İzmir Barosu'ndan yapılan açıklamada, "Öncelikle belirtelim ki; bu bir dava dilekçesidir ve nasıl tanımlayacağımızı bilemediğimiz, akıllara durgunluk veren bir kararın iptalini amaçlamaktadır. Alıştığınız formatta yazılmamış olabilir, bir de bunu deneyelim dedik. Çünkü ülkemiz bugünlerde alışılmamış yöntemlerin, alışılmamış kararların ülkesi olmayı sürdürüyor. Tweetlerle sokağa çıkma yasaklarının ilan edilip kaldırıldığı, kararda yer almayan yasakların İçişleri Bakanının iki dudağı arasından televizyon ekranlarından dökülüverdiği, hukuk ve kanun güvenliğinin yok sayıldığı, hiçbir yurttaşın yasalar karşısındaki durumunu belirleyemediği bir ülkeyiz artık biz. Anayasa mı? Bırakın kalsın tozlu raflarda. Kanunlar mı? Uygulanmasalar da olur.
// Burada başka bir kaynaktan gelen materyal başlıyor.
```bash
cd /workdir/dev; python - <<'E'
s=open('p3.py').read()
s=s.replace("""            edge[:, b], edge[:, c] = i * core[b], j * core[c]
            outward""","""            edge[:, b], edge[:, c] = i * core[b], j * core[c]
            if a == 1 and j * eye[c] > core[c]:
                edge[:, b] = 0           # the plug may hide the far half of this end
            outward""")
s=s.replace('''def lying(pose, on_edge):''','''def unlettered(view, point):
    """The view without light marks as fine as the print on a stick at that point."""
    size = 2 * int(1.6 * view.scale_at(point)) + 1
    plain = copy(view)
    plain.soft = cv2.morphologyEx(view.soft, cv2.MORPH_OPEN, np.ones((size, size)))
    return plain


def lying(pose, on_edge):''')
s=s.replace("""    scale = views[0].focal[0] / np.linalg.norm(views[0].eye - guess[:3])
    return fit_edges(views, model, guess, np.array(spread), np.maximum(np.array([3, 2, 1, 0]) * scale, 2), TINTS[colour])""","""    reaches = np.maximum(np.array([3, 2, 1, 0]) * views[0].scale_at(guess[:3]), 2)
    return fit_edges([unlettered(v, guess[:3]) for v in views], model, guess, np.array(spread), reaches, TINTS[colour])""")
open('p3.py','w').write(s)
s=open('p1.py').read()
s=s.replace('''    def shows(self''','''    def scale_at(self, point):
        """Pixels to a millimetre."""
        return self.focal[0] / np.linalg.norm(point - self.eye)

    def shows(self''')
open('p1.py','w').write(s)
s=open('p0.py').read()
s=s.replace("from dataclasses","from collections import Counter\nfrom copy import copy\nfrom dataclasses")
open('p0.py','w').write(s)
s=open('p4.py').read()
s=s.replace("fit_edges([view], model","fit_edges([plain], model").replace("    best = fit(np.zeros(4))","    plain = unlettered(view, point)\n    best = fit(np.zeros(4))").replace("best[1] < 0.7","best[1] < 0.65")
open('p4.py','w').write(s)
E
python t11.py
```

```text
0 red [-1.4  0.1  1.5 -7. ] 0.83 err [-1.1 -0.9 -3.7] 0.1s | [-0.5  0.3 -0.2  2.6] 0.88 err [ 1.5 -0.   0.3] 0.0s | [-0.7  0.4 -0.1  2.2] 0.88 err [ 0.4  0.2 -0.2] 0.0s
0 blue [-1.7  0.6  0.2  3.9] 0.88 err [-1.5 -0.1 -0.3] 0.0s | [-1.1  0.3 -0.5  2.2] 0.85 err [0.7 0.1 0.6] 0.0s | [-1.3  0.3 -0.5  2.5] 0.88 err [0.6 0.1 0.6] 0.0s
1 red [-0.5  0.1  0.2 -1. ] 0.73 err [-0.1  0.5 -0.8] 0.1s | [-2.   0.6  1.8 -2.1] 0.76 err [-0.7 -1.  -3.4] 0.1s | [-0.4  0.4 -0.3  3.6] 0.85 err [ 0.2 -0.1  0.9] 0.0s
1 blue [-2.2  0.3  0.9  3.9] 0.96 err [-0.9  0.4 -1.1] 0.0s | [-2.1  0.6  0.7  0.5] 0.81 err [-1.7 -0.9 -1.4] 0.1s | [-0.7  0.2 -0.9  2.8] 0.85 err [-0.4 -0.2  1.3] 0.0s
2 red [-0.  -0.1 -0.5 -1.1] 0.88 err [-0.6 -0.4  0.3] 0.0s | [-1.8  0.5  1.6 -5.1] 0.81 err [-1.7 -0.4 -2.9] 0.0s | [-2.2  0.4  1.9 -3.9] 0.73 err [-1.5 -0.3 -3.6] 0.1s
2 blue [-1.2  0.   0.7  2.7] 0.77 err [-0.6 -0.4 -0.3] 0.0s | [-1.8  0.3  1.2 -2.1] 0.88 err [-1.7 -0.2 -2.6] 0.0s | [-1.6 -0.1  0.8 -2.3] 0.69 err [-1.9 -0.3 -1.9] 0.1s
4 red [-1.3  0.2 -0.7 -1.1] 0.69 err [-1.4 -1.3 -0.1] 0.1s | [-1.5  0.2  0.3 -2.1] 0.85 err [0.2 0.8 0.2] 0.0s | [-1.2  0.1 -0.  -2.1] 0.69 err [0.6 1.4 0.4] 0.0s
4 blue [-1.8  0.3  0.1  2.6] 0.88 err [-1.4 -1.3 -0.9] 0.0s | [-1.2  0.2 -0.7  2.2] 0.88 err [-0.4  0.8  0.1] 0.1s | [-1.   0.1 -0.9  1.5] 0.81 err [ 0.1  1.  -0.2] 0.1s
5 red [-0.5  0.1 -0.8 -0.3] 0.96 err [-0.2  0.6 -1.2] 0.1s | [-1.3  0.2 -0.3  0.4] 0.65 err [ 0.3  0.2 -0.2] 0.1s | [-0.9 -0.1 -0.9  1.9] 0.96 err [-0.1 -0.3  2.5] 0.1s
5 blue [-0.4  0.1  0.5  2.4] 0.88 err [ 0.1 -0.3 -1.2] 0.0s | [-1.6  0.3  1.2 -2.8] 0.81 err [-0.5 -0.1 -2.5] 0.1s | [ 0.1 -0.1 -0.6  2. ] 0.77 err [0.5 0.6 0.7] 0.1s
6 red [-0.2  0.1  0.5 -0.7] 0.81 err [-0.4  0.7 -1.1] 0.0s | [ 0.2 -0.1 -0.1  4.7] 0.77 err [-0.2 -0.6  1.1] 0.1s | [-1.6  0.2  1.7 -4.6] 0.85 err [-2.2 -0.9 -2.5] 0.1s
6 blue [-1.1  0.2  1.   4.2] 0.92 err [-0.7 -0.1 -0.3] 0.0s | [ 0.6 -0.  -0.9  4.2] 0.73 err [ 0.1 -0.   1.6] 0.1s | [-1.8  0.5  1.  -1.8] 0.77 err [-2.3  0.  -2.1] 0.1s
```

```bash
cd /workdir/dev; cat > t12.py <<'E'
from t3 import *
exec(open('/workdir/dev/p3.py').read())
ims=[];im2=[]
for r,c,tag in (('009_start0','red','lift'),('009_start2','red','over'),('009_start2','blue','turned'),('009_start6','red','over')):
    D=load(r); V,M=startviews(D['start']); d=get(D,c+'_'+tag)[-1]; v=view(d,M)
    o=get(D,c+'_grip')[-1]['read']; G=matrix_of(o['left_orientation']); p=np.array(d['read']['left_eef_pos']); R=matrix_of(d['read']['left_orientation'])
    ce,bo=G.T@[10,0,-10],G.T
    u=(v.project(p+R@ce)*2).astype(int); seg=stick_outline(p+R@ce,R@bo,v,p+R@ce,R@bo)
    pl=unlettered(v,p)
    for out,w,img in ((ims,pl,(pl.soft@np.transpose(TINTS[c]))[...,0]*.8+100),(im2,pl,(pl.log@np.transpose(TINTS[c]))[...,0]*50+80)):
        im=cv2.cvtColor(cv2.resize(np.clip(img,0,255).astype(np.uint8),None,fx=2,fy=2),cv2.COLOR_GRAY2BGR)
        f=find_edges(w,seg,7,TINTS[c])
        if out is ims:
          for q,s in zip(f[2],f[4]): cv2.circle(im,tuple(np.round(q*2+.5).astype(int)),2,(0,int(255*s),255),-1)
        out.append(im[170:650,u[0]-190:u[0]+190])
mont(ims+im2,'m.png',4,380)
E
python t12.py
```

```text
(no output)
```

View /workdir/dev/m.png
Yetkisiz kararlar mı? Boş verin canım, vardır bir bildikleri diye diye geldiğimiz nokta bu" denildi.
Yasağın Anayasa'ya aykırı olduğu vurgulanan açıklamada, şu ifadelere yer verildi:
"Şimdi size Anayasa'nın 5. maddesinde “Devletin temel amaç ve görevleri, kişinin temel hak ve hürriyetlerini, sosyal hukuk devleti ve adalet ilkeleriyle bağdaşmayacak surette sınırlayan siyasal, ekonomik ve sosyal engelleri kaldırmaya, insanın maddi ve manevi varlığının gelişmesi için gerekli şartları hazırlamaya çalışmaktır” hükmünün yer aldığını mı hatırlatsak? Yoksa, 6. Maddesinde yer alan “Hiçbir kimse veya organ kaynağını Anayasa'dan almayan bir Devlet yetkisi kullanamaz” ya da 10. Maddesinde kaleme alınan “Devlet organları ve idare makamları bütün işlemlerinde kanun önünde eşitlik ilkesine uygun olarak hareket etmek zorundadırlar” hükümlerini mi?
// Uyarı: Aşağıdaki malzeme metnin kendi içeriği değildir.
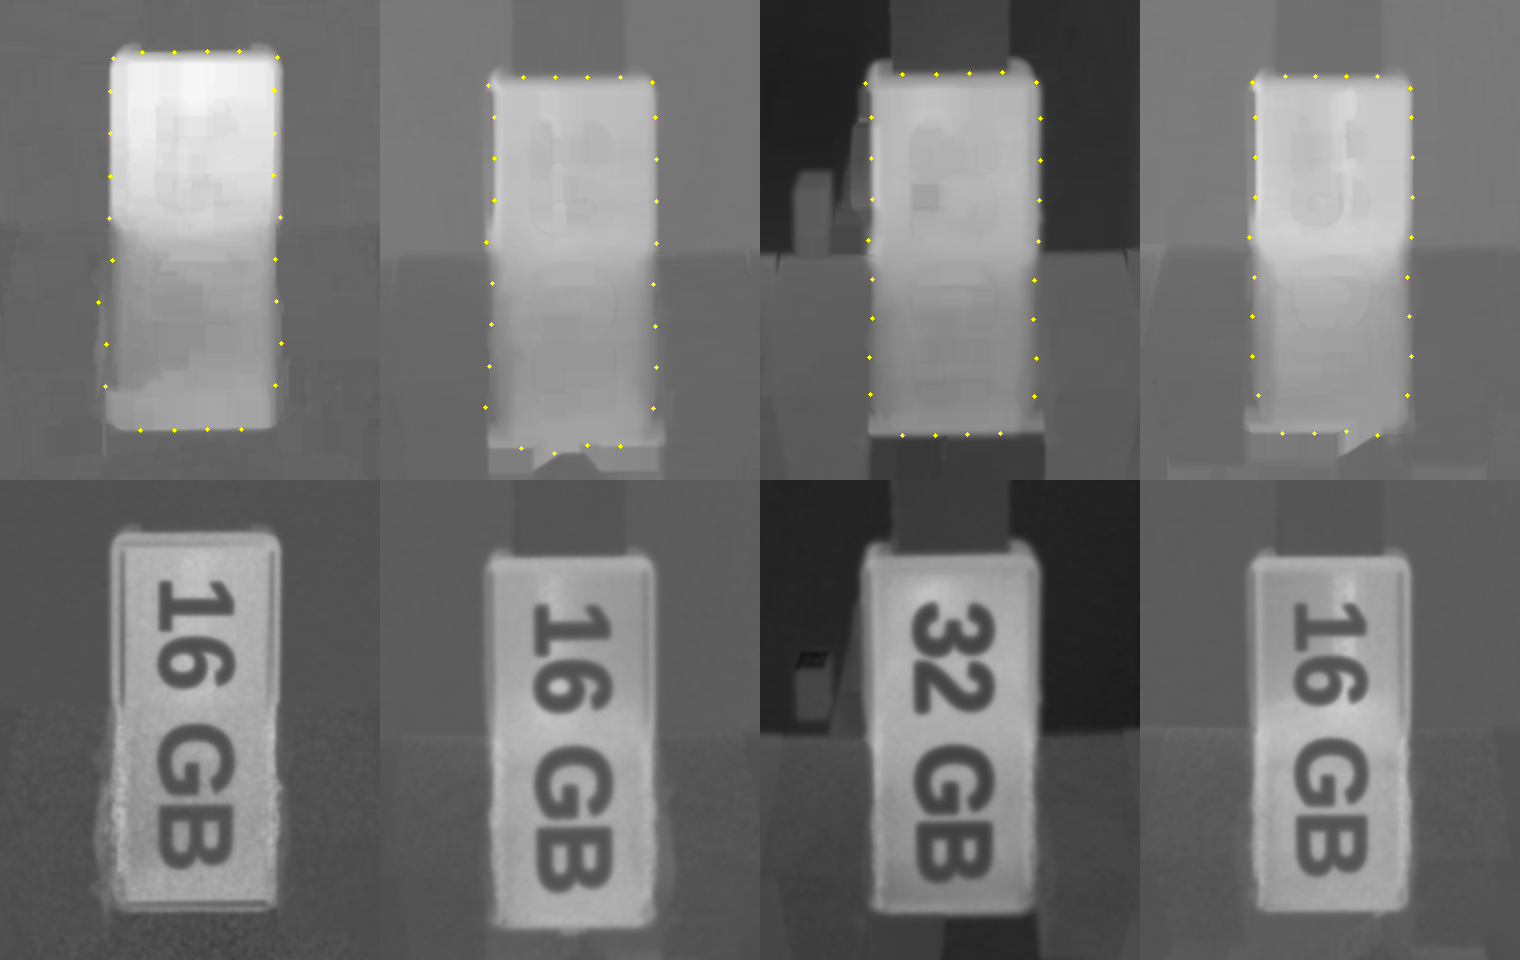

Ya da isterseniz Anayasa'nın 13. maddesinde yer alan temel hak ve hürriyetlerin özlerine dokunulamayacağı, yalnızca Anayasa'nın ilgili maddelerinde belirtilen sebeplere bağlı olarak ve ancak kanunla sınırlanabileceğinden söz edelim. Söz ederken de bu sınırlamaların, demokratik toplum düzeninin ama özellikle de lâik Cumhuriyetin gereklerine ve ölçülülük ilkesine aykırı olamayacağını yazalım uzun uzun, işe yararsa.
Size idarenin cevap süresini beklemeden karar verin desek ne gam.. Zaten süreli olan bu yasağa karşı, idarenin yanıtından sonra YD talebi hakkında karar vereceğinizi söylediğiniz o kadar çok örnek ilam var ki elimizde.
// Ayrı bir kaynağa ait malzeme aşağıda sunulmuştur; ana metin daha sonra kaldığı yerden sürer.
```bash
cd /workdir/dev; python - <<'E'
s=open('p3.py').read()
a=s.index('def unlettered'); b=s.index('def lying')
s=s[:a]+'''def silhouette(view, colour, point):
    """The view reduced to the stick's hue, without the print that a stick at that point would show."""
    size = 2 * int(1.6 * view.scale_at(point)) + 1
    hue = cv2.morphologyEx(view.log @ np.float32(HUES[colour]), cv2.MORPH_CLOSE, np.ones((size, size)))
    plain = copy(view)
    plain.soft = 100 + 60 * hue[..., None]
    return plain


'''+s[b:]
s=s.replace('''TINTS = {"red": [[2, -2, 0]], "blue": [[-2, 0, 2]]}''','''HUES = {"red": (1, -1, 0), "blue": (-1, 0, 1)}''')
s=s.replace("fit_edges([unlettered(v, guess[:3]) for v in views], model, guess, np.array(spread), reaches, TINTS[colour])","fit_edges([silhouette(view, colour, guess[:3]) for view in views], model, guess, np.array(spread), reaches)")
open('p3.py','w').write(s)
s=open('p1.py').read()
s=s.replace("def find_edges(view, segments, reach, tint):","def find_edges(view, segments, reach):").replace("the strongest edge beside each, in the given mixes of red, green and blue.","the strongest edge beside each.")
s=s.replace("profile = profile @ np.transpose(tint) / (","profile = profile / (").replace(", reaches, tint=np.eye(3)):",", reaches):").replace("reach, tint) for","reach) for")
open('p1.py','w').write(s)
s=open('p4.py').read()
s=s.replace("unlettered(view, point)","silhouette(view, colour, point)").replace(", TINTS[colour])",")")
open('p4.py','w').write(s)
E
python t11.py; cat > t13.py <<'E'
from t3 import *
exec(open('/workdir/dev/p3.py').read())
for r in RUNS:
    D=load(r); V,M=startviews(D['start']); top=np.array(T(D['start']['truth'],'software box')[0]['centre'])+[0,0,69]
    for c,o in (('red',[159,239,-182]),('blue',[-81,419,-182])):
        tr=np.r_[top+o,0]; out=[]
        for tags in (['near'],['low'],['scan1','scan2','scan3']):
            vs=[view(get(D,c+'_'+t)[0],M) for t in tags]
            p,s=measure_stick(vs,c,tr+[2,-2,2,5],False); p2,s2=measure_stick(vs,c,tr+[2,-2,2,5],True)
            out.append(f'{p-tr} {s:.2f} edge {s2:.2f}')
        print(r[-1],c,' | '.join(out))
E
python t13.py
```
Desek ki Hıfzısıhha kurullarının da kanunda sayılmış yetkileri var ve bu onlardan değil; kanunu açıp bakmak yerine idareye sormayacağınızdan emin değiliz."
"BİR ŞEY DEĞİŞİR Mİ BİLMİYORUZ..."
İzmir Barosu'nun açıklamasında, "Desek ki bu nasıl yasak, marketler zaten açık ve tüm marketlerde de her türlü gıda satışı yapılmaya devam ediyor. Mesela tekel bayilerinde de satılmakta olan gazoz, su, çerez, limonata, bisküvi, çikolata, maden suyu, ayran, sigara, ekmek halihazırda satılmaya devam ediyor. Desek ki; tekel bayilerinin de sattığı her ürünün satışı devam ederken, yalnızca alkol satışına yasak getirip de bunun pandemi mücadelesi gerekçesiyle ambalajlanması, gerçek amacın mücadele olmadığını gözler önüne seriyor ; bilimle, akılla alay etmek anlamını taşıyor.. Bir şey değişir mi bilemiyoruz. Neyse biz söylemeye devam edelim; çünkü vereceğiniz karar çadır devleti mi yoksa hukuk ya da en azından kanun devleti mi olduğumuzun göstergesi olacak. Ha bir de unutmayın; şimdilik bir kurul içki satışına yasak getirmiş, zaten kısa süreli de demeyin lütfen; varlık sebebinizi, görevinizi hatırlayın. Vereceğiniz karar yalnız sizi ya da bizi değil, çocuklarımızı da etkileyecek. Biliyorsunuz değil mi? Şimdi kalem sizin elinizde ve sorumluluk sizde; ya bu akıl almaz kararı alanlara hiç sormadan, süre vermeden, cevap istemeden söz konusu kararın yürütülmesini durdurup kararı iptal ederek en azından kanun devleti olduğumuzu teslim edin ya da yaşayacağımız karanlık günlerin inşasında bir tuğlalık da olsa sorumluluğunuz olacağını unutmayın" denildi.